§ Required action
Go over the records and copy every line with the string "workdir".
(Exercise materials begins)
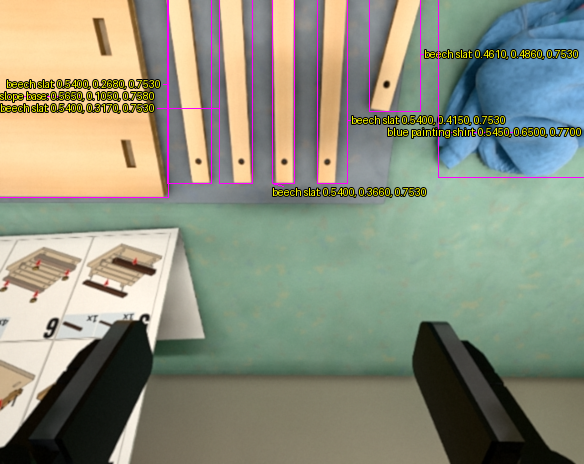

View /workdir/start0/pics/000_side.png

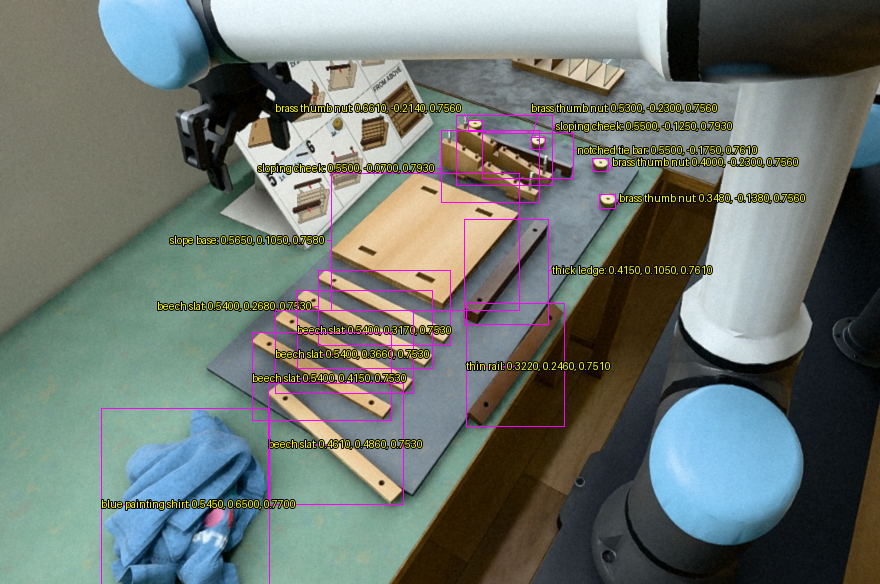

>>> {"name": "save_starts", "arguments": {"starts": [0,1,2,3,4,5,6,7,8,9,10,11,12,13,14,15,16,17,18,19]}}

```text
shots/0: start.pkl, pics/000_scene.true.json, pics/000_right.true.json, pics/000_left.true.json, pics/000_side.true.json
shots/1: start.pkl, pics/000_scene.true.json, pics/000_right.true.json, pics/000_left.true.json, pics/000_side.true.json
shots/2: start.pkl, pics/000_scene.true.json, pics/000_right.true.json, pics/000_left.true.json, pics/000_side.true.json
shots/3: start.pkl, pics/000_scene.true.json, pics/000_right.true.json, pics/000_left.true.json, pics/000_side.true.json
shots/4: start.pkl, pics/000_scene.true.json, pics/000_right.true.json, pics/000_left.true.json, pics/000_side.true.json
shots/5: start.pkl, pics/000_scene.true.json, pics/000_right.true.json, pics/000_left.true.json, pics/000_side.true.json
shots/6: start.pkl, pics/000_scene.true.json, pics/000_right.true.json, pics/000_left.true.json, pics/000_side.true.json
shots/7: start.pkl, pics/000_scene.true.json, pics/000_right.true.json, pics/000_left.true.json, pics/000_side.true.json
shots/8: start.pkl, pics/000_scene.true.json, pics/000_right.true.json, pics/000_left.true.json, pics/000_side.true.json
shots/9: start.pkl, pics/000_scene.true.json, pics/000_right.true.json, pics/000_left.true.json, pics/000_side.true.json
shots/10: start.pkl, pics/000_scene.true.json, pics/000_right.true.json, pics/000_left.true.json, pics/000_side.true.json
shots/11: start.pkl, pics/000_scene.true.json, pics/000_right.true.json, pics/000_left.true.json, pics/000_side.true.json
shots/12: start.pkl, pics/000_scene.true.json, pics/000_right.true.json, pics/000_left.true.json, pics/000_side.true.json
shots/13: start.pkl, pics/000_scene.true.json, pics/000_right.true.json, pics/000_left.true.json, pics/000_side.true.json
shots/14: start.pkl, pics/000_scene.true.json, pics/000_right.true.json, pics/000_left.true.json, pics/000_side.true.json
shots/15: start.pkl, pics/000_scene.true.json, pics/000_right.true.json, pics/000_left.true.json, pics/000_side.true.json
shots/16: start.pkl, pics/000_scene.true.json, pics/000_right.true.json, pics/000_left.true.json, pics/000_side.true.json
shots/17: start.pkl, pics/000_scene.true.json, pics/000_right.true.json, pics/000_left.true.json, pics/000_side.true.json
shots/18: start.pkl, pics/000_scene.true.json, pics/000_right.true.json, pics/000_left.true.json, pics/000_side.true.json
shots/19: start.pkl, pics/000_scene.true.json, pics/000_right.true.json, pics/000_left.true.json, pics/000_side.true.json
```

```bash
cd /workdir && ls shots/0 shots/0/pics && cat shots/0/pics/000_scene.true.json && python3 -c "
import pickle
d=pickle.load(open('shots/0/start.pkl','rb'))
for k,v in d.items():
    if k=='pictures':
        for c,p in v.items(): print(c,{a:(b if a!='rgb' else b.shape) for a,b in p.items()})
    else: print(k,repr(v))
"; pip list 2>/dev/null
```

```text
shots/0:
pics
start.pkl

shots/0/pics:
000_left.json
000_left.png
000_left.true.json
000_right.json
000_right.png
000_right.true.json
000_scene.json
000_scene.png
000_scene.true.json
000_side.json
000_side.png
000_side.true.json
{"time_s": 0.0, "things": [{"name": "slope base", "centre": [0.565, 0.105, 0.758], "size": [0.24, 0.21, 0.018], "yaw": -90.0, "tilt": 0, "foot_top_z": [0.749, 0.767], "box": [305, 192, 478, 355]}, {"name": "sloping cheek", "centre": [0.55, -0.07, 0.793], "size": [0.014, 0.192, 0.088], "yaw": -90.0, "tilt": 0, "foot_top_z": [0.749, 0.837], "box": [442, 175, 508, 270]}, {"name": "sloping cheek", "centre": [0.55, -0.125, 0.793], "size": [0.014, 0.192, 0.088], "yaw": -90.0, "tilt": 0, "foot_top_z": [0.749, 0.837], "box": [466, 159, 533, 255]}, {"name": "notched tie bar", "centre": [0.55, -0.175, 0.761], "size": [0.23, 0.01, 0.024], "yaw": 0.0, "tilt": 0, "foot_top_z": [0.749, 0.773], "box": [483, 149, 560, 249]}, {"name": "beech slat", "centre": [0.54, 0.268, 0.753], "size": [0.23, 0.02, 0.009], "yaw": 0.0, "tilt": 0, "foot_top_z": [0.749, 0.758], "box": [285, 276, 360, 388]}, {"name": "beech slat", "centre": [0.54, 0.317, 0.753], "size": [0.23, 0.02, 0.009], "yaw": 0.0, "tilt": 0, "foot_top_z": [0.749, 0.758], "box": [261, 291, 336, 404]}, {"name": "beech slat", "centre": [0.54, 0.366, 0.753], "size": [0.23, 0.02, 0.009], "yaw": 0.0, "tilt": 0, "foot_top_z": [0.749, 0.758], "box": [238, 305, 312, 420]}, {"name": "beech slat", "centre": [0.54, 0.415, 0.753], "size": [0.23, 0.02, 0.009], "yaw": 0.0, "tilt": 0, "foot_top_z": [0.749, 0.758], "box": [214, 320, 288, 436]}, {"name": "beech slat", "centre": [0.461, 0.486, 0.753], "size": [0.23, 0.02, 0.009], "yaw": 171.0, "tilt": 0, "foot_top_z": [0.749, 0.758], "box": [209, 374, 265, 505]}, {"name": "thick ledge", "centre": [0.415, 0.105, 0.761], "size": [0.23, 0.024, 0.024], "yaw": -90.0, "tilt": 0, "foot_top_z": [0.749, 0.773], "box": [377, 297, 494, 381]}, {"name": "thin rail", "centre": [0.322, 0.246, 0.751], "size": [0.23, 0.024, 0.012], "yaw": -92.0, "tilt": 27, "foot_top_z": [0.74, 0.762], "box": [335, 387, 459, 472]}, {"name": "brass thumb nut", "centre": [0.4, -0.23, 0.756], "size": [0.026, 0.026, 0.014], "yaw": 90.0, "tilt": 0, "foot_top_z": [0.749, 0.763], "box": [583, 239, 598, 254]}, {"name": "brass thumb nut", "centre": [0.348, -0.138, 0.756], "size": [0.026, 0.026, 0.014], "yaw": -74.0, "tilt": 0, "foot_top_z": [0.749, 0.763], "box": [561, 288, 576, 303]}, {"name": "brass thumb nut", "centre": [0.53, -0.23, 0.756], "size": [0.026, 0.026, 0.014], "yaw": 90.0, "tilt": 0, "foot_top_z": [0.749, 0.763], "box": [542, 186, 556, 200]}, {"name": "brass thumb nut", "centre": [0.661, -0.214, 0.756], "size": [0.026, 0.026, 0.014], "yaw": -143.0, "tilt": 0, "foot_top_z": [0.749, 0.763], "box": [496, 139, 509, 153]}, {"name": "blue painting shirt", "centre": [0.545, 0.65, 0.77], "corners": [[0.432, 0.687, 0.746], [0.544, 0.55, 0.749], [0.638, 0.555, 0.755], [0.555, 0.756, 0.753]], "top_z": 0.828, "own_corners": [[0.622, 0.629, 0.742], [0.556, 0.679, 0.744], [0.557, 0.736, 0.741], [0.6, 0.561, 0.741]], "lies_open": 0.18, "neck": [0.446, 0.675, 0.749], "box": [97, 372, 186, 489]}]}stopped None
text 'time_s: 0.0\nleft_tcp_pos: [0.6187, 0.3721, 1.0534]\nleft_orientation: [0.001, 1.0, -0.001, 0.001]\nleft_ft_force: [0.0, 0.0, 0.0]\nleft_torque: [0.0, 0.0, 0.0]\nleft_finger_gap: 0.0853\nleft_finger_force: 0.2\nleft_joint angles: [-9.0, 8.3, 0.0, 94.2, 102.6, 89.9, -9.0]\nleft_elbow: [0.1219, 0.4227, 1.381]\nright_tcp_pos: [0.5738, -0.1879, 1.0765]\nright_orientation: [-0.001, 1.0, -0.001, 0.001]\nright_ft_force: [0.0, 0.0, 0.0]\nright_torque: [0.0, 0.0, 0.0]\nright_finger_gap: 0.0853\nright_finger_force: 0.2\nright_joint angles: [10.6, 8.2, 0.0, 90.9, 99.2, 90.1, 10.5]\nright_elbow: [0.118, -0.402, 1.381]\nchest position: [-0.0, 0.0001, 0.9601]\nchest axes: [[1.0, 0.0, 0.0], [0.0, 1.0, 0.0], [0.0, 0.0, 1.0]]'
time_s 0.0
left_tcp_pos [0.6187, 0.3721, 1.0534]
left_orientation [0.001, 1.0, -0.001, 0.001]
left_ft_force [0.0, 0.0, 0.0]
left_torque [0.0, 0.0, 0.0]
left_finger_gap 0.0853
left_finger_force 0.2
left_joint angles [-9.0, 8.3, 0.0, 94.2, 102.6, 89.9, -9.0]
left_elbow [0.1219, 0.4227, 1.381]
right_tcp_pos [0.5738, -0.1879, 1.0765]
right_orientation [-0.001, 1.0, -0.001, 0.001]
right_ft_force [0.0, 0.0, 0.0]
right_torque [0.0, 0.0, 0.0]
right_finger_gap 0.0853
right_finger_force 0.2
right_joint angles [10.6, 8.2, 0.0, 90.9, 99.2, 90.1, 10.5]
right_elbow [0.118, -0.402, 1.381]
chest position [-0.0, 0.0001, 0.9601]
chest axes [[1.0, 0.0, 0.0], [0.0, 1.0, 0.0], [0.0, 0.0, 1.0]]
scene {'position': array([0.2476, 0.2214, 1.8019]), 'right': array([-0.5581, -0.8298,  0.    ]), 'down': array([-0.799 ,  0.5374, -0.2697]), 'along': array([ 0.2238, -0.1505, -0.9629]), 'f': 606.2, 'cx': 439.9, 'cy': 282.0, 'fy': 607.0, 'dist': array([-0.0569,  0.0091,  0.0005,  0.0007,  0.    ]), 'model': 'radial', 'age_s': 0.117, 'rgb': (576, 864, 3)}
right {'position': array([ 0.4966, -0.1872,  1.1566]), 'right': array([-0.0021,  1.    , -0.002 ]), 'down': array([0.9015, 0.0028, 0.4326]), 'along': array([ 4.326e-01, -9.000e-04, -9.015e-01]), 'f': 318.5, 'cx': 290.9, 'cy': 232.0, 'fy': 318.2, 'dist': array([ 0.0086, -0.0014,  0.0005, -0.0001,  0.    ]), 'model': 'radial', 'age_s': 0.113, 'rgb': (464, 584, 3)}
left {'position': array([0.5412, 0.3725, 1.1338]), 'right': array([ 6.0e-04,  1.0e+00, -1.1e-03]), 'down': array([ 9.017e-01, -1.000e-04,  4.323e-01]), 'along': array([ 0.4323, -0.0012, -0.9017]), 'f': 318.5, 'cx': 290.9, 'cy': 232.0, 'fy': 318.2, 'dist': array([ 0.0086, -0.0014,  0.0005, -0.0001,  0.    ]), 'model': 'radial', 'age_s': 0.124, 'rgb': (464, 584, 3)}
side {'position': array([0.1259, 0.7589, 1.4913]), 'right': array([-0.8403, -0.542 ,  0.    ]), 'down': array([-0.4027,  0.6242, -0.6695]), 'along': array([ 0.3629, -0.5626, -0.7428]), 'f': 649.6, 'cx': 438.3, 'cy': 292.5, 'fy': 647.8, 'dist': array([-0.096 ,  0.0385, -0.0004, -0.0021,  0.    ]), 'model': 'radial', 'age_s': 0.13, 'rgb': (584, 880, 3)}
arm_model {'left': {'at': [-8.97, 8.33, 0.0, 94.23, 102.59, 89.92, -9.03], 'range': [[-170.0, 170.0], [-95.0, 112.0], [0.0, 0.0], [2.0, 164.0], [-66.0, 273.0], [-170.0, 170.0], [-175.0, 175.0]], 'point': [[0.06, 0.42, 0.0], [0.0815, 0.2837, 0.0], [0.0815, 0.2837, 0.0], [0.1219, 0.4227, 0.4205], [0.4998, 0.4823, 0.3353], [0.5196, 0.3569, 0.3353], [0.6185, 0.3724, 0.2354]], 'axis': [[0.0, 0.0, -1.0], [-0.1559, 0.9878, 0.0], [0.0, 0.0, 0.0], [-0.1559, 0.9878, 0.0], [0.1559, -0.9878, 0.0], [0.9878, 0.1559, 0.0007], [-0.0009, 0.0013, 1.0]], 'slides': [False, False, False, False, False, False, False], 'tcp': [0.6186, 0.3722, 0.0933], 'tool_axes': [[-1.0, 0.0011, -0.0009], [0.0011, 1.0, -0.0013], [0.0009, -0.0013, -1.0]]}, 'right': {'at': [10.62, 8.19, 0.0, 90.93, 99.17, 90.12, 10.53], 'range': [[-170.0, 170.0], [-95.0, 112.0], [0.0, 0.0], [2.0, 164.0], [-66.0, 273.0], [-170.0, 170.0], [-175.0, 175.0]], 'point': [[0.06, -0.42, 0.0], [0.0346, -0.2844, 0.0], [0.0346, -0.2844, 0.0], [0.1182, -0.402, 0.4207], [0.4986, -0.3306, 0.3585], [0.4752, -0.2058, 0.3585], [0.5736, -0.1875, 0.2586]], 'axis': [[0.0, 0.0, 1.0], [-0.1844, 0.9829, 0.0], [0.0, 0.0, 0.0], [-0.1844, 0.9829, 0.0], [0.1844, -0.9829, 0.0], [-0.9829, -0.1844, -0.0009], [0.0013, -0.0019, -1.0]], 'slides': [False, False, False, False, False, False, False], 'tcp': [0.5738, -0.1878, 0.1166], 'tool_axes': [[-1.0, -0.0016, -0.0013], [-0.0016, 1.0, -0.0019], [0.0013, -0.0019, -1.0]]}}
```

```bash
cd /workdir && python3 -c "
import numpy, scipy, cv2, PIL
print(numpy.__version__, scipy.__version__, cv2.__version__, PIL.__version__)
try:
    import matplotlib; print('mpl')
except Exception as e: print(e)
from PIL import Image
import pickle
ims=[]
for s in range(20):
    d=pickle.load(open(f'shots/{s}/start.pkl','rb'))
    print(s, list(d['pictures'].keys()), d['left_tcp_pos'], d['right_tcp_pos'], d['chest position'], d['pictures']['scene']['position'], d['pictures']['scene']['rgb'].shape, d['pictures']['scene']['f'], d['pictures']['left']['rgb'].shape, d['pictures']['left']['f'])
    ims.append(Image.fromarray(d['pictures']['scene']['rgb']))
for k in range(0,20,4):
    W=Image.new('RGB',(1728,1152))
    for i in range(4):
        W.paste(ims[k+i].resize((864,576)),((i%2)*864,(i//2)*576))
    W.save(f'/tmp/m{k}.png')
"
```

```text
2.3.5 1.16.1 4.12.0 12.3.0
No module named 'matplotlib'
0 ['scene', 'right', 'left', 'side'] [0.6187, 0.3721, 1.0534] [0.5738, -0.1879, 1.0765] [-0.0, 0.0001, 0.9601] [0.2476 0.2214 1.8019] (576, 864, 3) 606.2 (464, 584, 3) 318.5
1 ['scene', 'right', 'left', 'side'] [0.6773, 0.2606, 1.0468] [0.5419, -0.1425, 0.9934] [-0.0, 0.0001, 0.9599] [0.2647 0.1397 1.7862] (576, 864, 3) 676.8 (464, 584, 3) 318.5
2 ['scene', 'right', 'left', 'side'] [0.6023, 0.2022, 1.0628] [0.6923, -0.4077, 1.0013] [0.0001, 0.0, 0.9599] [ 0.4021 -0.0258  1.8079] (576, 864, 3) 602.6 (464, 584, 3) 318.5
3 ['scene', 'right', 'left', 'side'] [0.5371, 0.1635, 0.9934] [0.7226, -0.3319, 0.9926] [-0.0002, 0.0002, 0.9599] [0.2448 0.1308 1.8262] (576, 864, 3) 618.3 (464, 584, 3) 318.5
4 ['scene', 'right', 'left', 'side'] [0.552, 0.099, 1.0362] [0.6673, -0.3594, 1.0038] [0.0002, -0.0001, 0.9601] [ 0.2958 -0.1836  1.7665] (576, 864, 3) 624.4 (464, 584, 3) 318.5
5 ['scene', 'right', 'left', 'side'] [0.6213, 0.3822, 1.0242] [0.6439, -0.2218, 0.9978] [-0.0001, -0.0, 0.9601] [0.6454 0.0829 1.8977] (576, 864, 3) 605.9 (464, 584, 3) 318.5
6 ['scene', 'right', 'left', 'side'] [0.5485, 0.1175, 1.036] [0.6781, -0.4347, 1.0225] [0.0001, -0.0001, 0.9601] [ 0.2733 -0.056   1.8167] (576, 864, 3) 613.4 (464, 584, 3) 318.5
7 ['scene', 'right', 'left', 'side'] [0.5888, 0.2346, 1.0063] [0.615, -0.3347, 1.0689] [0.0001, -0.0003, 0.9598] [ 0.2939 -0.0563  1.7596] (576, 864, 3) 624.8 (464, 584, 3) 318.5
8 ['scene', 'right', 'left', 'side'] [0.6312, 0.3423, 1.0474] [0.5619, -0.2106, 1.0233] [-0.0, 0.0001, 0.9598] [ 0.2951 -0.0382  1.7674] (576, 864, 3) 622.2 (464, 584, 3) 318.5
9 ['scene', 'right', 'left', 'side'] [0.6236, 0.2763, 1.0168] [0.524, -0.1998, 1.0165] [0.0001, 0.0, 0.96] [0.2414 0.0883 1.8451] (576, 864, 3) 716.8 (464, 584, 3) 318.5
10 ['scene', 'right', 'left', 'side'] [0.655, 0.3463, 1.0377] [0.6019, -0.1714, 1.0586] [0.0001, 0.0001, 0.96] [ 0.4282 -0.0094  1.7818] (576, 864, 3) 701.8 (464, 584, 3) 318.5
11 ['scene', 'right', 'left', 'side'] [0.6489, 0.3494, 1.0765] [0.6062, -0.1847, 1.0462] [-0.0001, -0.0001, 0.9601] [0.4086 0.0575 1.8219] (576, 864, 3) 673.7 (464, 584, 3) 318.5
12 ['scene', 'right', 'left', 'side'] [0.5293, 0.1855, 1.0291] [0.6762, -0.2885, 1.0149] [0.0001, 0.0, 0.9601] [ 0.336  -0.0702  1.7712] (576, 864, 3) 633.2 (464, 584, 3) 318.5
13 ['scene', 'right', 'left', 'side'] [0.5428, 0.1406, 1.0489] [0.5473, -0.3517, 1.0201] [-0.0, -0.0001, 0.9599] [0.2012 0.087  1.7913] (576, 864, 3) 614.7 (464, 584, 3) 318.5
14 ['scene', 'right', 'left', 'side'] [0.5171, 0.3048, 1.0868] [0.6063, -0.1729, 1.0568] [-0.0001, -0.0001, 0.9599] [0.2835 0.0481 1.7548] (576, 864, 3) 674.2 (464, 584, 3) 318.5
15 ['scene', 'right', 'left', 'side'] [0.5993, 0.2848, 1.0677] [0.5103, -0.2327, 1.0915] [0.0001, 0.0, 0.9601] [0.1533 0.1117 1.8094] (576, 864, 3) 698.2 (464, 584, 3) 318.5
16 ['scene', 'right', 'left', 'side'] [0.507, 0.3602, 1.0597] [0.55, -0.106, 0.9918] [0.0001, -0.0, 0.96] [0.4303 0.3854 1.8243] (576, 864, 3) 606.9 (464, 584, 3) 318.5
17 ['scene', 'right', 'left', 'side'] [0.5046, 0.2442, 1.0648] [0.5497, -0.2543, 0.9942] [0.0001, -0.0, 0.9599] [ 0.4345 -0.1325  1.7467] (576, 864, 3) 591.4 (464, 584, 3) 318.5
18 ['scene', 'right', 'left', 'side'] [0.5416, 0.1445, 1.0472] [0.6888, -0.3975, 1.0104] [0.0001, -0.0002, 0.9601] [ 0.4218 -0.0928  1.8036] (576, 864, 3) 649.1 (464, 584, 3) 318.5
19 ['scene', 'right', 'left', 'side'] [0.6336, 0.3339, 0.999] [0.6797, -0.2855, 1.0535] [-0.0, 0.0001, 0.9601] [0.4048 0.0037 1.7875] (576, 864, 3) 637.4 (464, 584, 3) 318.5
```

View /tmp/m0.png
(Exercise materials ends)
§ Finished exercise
View /workdir/start0/pics/000_side.png
cd /workdir && ls shots/0 shots/0/pics && cat shots/0/pics/000_scene.true.json && python3 -c "
cd /workdir && python3 -c "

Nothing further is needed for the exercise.